Complicated are people and relationships. Have been there in the mesh winding myself in and out, wishing things could be a lot simpler. Wish I could lie lesser, speaking the truth, not hurting anyone’s feelings. That is difficult, as you can’t take it putting the dear ones to worry. The best and rational decisions are been questioned, and taken the wrong way. You are blamed for acting insensitive and selfish. Is it deliberately that your feelings are being over stepped, as though you have a stone heart. Or it is an oversight, if that makes you feel better. I like being strong, practical and positive, but that is not turning me to a rude person.

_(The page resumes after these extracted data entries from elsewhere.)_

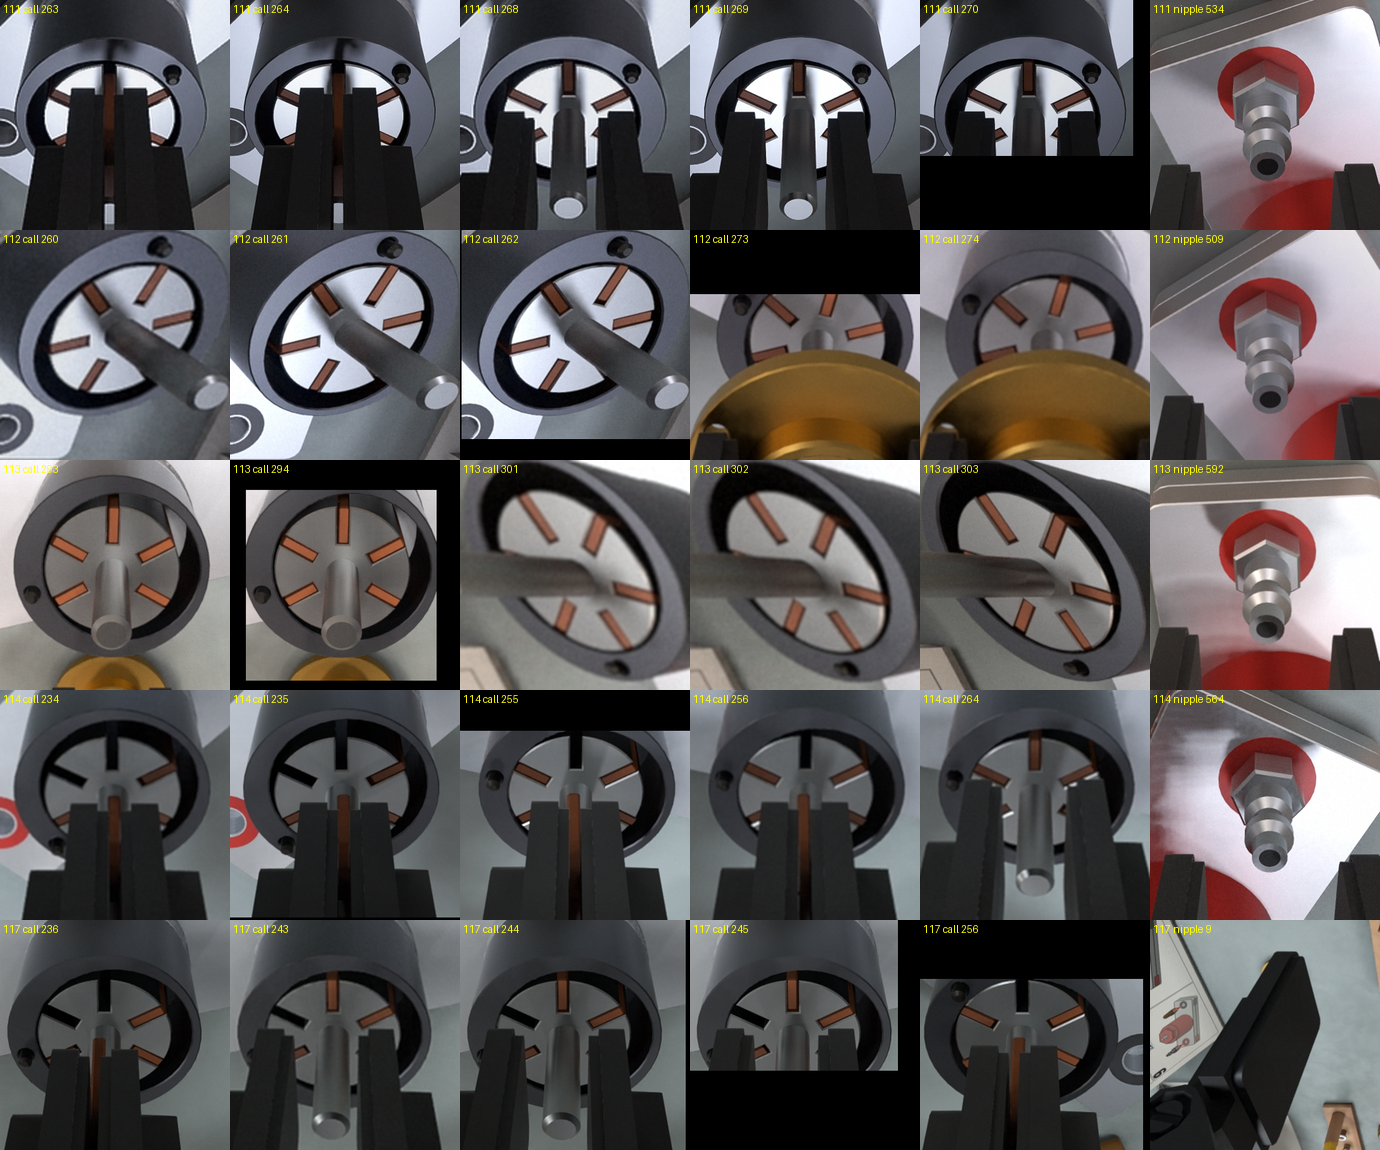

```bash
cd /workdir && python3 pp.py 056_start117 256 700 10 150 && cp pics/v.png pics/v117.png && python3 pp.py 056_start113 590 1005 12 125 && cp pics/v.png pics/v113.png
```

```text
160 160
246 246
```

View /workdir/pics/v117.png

The last year was a rough one with quite a few – with family and friends. Staying back in the US picking my career against my sister’s wedding – I am sure to have hurt many. But to my surprise, at the hour of being let down – my little sister was there for my support. I felt a lot proud to see her grow into sensible and poised individual. I never thought she can be there, as I have seen more of her vulnerable side before. The word-war with a close friend of mine, which resulted into a sick conversation and almost tore us apart. It just started on me being busy and not contacting her for long. It poked me when she blamed me for being selfish and work struck followed by the famous fight. I wished if she could understand, that I could not make it genuinely rather fishing for reasons and explanations.
How easy it would be to feel happy for the moment we have rather than rant around the missed past. I have seen some great individuals in life, who take life much simpler. You may say your views plain without polishing them. The word “No” is the most cursed I believe. As far as you cause no damages to people and property, a No for an answer is no harm. It is not the denial, but a humble view which demands respect and recognition. There was a time even I could not stand people being blunt and straight. Guess the growing up helped out, now as I can think through their reasons and be less painful.